Não é na Escuridão que está o motivo dos nossos Medos

casarão na colina
Para compreender o que desconhecemos, primeiro precisamos aceitar que ainda não compreendemos...

A casa era imensa e estava localizada em meio a um pequeno bosque, às margens de um lago profundo e de águas calmas, que embora límpidas, eram escuras. Tinha uma fama e tanto, de mal assombrada é claro. Ninguém conseguia passar uma noite lá dentro. Morar ali, nem pensar. Possuía muitos quartos em seus três andares construídos sobre uma sólida laje natural de pedra negra, uma espécie de basalto raro, quase à beira de um penhasco, digno de amedrontar os mais intrépidos alpinistas, ou demais pré-suicidas praticantes de desafios radicais.
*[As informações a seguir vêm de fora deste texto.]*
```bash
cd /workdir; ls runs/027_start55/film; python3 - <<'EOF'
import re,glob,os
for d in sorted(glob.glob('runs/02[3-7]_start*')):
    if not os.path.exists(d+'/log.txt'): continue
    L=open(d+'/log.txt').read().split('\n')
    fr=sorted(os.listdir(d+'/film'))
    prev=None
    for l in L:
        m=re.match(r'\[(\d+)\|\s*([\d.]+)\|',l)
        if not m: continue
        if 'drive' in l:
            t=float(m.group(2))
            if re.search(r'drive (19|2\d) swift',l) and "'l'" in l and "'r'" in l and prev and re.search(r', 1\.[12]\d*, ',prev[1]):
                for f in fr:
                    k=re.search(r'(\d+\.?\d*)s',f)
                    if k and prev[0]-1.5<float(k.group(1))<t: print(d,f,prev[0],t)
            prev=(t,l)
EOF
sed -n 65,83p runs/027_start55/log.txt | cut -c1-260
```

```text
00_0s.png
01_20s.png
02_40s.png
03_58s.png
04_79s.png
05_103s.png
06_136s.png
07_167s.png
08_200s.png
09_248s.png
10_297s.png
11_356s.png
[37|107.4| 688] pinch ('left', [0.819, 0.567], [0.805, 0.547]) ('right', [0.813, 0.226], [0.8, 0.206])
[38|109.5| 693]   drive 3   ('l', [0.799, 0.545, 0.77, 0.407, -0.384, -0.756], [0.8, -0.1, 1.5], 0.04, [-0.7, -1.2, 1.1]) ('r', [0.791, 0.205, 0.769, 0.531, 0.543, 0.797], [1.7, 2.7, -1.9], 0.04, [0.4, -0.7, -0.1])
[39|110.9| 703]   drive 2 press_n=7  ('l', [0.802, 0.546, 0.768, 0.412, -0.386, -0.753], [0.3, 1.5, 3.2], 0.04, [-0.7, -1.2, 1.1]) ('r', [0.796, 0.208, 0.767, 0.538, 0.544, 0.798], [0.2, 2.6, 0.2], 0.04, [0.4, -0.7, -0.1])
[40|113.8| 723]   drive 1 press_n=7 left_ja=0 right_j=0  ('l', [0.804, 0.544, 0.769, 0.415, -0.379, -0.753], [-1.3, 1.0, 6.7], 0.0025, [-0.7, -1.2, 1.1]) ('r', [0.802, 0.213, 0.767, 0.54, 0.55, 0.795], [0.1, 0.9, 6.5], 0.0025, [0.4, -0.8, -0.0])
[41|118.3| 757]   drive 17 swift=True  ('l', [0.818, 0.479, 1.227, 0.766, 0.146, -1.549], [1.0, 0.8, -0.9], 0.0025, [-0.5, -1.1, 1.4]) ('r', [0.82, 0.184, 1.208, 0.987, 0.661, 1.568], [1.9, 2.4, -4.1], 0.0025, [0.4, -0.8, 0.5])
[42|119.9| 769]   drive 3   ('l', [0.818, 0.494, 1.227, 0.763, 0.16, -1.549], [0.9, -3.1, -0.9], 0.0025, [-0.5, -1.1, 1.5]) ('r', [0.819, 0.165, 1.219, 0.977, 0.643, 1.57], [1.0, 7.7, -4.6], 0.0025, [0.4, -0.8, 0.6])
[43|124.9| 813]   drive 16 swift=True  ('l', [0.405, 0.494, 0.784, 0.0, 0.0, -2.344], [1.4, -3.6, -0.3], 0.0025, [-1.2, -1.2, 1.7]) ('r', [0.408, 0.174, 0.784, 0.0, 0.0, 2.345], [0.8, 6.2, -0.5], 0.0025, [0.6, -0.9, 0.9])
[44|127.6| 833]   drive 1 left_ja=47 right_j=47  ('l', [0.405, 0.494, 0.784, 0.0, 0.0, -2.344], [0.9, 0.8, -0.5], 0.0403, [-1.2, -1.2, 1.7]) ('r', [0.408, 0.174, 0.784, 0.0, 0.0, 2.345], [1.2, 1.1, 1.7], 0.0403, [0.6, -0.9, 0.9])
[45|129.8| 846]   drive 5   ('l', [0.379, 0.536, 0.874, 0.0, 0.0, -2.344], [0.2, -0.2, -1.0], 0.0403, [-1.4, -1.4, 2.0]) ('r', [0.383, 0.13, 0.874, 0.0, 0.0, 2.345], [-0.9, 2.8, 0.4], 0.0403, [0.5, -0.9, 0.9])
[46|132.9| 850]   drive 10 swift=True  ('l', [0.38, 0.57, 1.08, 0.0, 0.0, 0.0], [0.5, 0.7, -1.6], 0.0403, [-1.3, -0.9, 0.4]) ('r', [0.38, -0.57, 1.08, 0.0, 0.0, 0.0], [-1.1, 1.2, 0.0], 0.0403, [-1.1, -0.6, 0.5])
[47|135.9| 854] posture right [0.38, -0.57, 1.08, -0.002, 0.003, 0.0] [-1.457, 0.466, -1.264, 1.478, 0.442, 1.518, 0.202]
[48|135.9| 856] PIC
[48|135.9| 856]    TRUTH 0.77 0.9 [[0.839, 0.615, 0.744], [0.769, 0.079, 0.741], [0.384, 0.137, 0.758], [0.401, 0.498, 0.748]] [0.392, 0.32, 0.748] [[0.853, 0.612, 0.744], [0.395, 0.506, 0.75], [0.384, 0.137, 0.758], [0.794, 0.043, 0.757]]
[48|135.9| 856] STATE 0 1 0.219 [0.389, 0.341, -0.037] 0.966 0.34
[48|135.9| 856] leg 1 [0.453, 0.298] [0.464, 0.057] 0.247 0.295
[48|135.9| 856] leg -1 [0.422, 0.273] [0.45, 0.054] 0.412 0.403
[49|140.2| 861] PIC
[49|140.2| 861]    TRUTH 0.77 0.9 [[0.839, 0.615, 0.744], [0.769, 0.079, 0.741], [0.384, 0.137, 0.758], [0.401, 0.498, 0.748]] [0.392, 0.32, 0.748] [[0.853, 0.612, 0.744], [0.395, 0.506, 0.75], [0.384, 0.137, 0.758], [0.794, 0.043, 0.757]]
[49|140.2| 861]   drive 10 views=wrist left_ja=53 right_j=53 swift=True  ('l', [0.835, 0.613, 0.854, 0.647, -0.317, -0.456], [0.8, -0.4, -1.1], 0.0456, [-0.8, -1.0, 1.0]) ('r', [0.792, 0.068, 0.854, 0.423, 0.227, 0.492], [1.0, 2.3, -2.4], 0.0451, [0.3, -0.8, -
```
Passados dezenas de anos, ainda permanecia majestosa e firme, apesar das paredes sujas devido à falta de manutenção. Seus donos eram prósperos, mas o tempo implacável lhes tirara tudo. Agora, embora não mais existissem, ao menos fisicamente, lá estava sua robusta morada, feita para durar mais que todos da sua linha de descendência. Pouco se sabia sobre os acontecimentos que culminaram com o início das assombrações no local, mas a história era clara: os fantasmas do lugar, não eram nada amigáveis com os visitantes.

Os últimos enxotados fora um grupo de religiosos, que resolveram fazer um exorcismo para limpar a casa. Naquele grupo, organizado como uma espécie de liga da justiça divina contra as forças do mal, todas as religiões enviaram seus mais competentes, ilustres e sábios ministros. Conta-se que logo na entrada, um deles ficou completamente surdo com o sopro que um dos fantasmas deu nos seus ouvidos; nos dois ao mesmo tempo. Ficou desorientado por um tempo, sem saber nem onde estava, nem qual era seu nome. Depois, embora recobrasse a razão, permaneceu por um bom tempo sem a audição.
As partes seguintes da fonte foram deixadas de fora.